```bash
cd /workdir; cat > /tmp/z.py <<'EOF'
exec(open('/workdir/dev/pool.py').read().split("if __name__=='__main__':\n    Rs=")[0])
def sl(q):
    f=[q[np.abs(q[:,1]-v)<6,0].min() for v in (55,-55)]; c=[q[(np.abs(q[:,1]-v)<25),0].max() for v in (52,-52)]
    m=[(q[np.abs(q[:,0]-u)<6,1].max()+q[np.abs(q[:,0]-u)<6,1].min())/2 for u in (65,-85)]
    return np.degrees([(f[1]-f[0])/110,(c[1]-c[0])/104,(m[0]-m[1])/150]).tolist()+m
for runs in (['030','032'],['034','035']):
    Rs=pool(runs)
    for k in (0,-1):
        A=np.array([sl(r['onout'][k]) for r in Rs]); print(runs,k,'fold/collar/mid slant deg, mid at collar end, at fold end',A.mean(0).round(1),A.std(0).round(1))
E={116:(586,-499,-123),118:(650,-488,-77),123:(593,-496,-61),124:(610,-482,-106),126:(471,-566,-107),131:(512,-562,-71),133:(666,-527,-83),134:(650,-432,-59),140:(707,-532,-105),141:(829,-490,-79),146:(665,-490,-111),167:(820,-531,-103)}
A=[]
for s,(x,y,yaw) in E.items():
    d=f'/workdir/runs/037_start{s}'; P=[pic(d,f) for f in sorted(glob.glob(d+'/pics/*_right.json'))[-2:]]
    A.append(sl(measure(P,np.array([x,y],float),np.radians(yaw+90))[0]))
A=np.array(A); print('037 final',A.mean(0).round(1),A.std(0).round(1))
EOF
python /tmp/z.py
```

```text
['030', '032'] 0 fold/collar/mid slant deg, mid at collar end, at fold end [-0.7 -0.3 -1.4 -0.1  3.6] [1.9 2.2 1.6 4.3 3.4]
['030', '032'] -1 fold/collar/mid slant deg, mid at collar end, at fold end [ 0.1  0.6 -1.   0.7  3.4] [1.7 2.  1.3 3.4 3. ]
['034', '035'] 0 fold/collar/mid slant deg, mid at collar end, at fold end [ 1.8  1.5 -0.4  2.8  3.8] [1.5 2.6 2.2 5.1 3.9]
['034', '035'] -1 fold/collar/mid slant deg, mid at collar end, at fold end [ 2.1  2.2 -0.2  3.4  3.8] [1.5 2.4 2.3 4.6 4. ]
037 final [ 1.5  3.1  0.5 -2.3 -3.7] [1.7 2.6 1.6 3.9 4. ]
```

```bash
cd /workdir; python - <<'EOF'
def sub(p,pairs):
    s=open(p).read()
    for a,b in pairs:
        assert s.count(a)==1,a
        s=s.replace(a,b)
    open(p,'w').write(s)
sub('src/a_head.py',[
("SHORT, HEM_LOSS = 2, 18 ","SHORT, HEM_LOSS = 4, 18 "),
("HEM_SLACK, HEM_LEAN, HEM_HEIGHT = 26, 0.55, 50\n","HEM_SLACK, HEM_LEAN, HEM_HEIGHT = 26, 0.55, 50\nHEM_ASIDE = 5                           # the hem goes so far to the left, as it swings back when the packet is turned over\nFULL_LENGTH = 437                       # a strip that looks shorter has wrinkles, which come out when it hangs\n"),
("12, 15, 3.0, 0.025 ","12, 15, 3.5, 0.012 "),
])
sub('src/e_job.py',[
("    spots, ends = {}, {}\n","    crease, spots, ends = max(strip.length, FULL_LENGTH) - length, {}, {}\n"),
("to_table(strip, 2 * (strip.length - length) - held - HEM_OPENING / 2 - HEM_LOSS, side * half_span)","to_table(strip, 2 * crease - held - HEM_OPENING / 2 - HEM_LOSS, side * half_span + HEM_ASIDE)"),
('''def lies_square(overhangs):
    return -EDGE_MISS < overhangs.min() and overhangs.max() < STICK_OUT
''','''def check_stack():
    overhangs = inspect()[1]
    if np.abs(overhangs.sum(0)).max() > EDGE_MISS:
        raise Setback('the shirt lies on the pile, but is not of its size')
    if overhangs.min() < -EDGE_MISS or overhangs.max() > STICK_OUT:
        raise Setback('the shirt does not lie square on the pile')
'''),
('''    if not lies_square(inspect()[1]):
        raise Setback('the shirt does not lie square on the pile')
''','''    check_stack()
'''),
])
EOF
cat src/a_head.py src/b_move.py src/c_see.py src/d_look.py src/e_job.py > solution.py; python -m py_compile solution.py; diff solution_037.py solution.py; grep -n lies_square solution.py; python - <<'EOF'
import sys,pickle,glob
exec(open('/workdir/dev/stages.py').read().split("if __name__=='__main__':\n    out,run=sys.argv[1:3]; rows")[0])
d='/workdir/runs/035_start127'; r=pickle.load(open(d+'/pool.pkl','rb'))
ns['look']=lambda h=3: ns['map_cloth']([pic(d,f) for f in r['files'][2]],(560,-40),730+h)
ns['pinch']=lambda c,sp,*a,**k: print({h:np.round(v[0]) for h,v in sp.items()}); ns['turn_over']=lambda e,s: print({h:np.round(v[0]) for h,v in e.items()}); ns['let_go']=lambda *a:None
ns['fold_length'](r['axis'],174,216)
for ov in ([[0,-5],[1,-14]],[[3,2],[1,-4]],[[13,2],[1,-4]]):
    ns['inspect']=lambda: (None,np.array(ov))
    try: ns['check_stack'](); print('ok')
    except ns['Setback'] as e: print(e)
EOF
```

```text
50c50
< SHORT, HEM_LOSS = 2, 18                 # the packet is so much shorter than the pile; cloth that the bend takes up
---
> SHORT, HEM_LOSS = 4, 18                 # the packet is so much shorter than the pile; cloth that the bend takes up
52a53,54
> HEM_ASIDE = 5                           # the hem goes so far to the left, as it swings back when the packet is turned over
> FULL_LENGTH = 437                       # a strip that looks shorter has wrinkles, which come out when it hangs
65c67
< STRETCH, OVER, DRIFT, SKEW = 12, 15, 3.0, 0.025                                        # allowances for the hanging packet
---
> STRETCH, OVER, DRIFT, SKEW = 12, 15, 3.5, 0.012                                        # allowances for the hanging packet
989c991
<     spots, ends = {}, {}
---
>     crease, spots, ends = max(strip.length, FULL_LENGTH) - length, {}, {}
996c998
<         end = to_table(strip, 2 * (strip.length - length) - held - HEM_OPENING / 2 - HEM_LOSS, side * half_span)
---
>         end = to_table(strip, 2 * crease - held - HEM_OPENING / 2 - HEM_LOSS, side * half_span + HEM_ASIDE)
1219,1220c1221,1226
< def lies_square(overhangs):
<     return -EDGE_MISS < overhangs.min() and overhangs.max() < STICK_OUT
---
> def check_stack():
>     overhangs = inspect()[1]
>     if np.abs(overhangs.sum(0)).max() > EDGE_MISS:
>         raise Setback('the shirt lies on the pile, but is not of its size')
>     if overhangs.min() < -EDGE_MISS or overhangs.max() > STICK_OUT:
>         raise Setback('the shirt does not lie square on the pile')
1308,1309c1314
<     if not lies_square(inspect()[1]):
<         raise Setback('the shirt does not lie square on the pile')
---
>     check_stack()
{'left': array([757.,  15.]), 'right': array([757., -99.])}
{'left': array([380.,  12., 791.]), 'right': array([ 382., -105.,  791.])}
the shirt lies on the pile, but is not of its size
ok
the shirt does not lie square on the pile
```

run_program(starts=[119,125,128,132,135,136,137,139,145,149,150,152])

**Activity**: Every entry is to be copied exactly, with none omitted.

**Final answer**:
```bash
cd /workdir; cat > /tmp/z.py <<'EOF'
exec(open('/workdir/dev/pool.py').read().split("if __name__=='__main__':\n    Rs=")[0])
def sl(q):
    f=[q[np.abs(q[:,1]-v)<6,0].min() for v in (55,-55)]; c=[q[(np.abs(q[:,1]-v)<25),0].max() for v in (52,-52)]
    m=[(q[np.abs(q[:,0]-u)<6,1].max()+q[np.abs(q[:,0]-u)<6,1].min())/2 for u in (65,-85)]
    return np.degrees([(f[1]-f[0])/110,(c[1]-c[0])/104,(m[0]-m[1])/150]).tolist()+m
for runs in (['030','032'],['034','035']):
    Rs=pool(runs)
    for k in (0,-1):
        A=np.array([sl(r['onout'][k]) for r in Rs]); print(runs,k,'fold/collar/mid slant deg, mid at collar end, at fold end',A.mean(0).round(1),A.std(0).round(1))
E={116:(586,-499,-123),118:(650,-488,-77),123:(593,-496,-61),124:(610,-482,-106),126:(471,-566,-107),131:(512,-562,-71),133:(666,-527,-83),134:(650,-432,-59),140:(707,-532,-105),141:(829,-490,-79),146:(665,-490,-111),167:(820,-531,-103)}
A=[]
for s,(x,y,yaw) in E.items():
    d=f'/workdir/runs/037_start{s}'; P=[pic(d,f) for f in sorted(glob.glob(d+'/pics/*_right.json'))[-2:]]
    A.append(sl(measure(P,np.array([x,y],float),np.radians(yaw+90))[0]))
A=np.array(A); print('037 final',A.mean(0).round(1),A.std(0).round(1))
EOF
python /tmp/z.py
```

```text
['030', '032'] 0 fold/collar/mid slant deg, mid at collar end, at fold end [-0.7 -0.3 -1.4 -0.1  3.6] [1.9 2.2 1.6 4.3 3.4]
['030', '032'] -1 fold/collar/mid slant deg, mid at collar end, at fold end [ 0.1  0.6 -1.   0.7  3.4] [1.7 2.  1.3 3.4 3. ]
['034', '035'] 0 fold/collar/mid slant deg, mid at collar end, at fold end [ 1.8  1.5 -0.4  2.8  3.8] [1.5 2.6 2.2 5.1 3.9]
['034', '035'] -1 fold/collar/mid slant deg, mid at collar end, at fold end [ 2.1  2.2 -0.2  3.4  3.8] [1.5 2.4 2.3 4.6 4. ]
037 final [ 1.5  3.1  0.5 -2.3 -3.7] [1.7 2.6 1.6 3.9 4. ]
```

```bash
cd /workdir; python - <<'EOF'
def sub(p,pairs):
    s=open(p).read()
    for a,b in pairs:
        assert s.count(a)==1,a
        s=s.replace(a,b)
    open(p,'w').write(s)
sub('src/a_head.py',[
("SHORT, HEM_LOSS = 2, 18 ","SHORT, HEM_LOSS = 4, 18 "),
("HEM_SLACK, HEM_LEAN, HEM_HEIGHT = 26, 0.55, 50\n","HEM_SLACK, HEM_LEAN, HEM_HEIGHT = 26, 0.55, 50\nHEM_ASIDE = 5                           # the hem goes so far to the left, as it swings back when the packet is turned over\nFULL_LENGTH = 437                       # a strip that looks shorter has wrinkles, which come out when it hangs\n"),
("12, 15, 3.0, 0.025 ","12, 15, 3.5, 0.012 "),
])
sub('src/e_job.py',[
("    spots, ends = {}, {}\n","    crease, spots, ends = max(strip.length, FULL_LENGTH) - length, {}, {}\n"),
("to_table(strip, 2 * (strip.length - length) - held - HEM_OPENING / 2 - HEM_LOSS, side * half_span)","to_table(strip, 2 * crease - held - HEM_OPENING / 2 - HEM_LOSS, side * half_span + HEM_ASIDE)"),
('''def lies_square(overhangs):
    return -EDGE_MISS < overhangs.min() and overhangs.max() < STICK_OUT
''','''def check_stack():
    overhangs = inspect()[1]
    if np.abs(overhangs.sum(0)).max() > EDGE_MISS:
        raise Setback('the shirt lies on the pile, but is not of its size')
    if overhangs.min() < -EDGE_MISS or overhangs.max() > STICK_OUT:
        raise Setback('the shirt does not lie square on the pile')
'''),
('''    if not lies_square(inspect()[1]):
        raise Setback('the shirt does not lie square on the pile')
''','''    check_stack()
'''),
])
EOF
cat src/a_head.py src/b_move.py src/c_see.py src/d_look.py src/e_job.py > solution.py; python -m py_compile solution.py; diff solution_037.py solution.py; grep -n lies_square solution.py; python - <<'EOF'
import sys,pickle,glob
exec(open('/workdir/dev/stages.py').read().split("if __name__=='__main__':\n    out,run=sys.argv[1:3]; rows")[0])
d='/workdir/runs/035_start127'; r=pickle.load(open(d+'/pool.pkl','rb'))
ns['look']=lambda h=3: ns['map_cloth']([pic(d,f) for f in r['files'][2]],(560,-40),730+h)
ns['pinch']=lambda c,sp,*a,**k: print({h:np.round(v[0]) for h,v in sp.items()}); ns['turn_over']=lambda e,s: print({h:np.round(v[0]) for h,v in e.items()}); ns['let_go']=lambda *a:None
ns['fold_length'](r['axis'],174,216)
for ov in ([[0,-5],[1,-14]],[[3,2],[1,-4]],[[13,2],[1,-4]]):
    ns['inspect']=lambda: (None,np.array(ov))
    try: ns['check_stack'](); print('ok')
    except ns['Setback'] as e: print(e)
EOF
```

```text
50c50
< SHORT, HEM_LOSS = 2, 18                 # the packet is so much shorter than the pile; cloth that the bend takes up
---
> SHORT, HEM_LOSS = 4, 18                 # the packet is so much shorter than the pile; cloth that the bend takes up
52a53,54
> HEM_ASIDE = 5                           # the hem goes so far to the left, as it swings back when the packet is turned over
> FULL_LENGTH = 437                       # a strip that looks shorter has wrinkles, which come out when it hangs
65c67
< STRETCH, OVER, DRIFT, SKEW = 12, 15, 3.0, 0.025                                        # allowances for the hanging packet
---
> STRETCH, OVER, DRIFT, SKEW = 12, 15, 3.5, 0.012                                        # allowances for the hanging packet
989c991
<     spots, ends = {}, {}
---
>     crease, spots, ends = max(strip.length, FULL_LENGTH) - length, {}, {}
996c998
<         end = to_table(strip, 2 * (strip.length - length) - held - HEM_OPENING / 2 - HEM_LOSS, side * half_span)
---
>         end = to_table(strip, 2 * crease - held - HEM_OPENING / 2 - HEM_LOSS, side * half_span + HEM_ASIDE)
1219,1220c1221,1226
< def lies_square(overhangs):
<     return -EDGE_MISS < overhangs.min() and overhangs.max() < STICK_OUT
---
> def check_stack():
>     overhangs = inspect()[1]
>     if np.abs(overhangs.sum(0)).max() > EDGE_MISS:
>         raise Setback('the shirt lies on the pile, but is not of its size')
>     if overhangs.min() < -EDGE_MISS or overhangs.max() > STICK_OUT:
>         raise Setback('the shirt does not lie square on the pile')
1308,1309c1314
<     if not lies_square(inspect()[1]):
<         raise Setback('the shirt does not lie square on the pile')
---
>     check_stack()
{'left': array([757.,  15.]), 'right': array([757., -99.])}
{'left': array([380.,  12., 791.]), 'right': array([ 382., -105.,  791.])}
the shirt lies on the pile, but is not of its size
ok
the shirt does not lie square on the pile
```

run_program(starts=[119,125,128,132,135,136,137,139,145,149,150,152])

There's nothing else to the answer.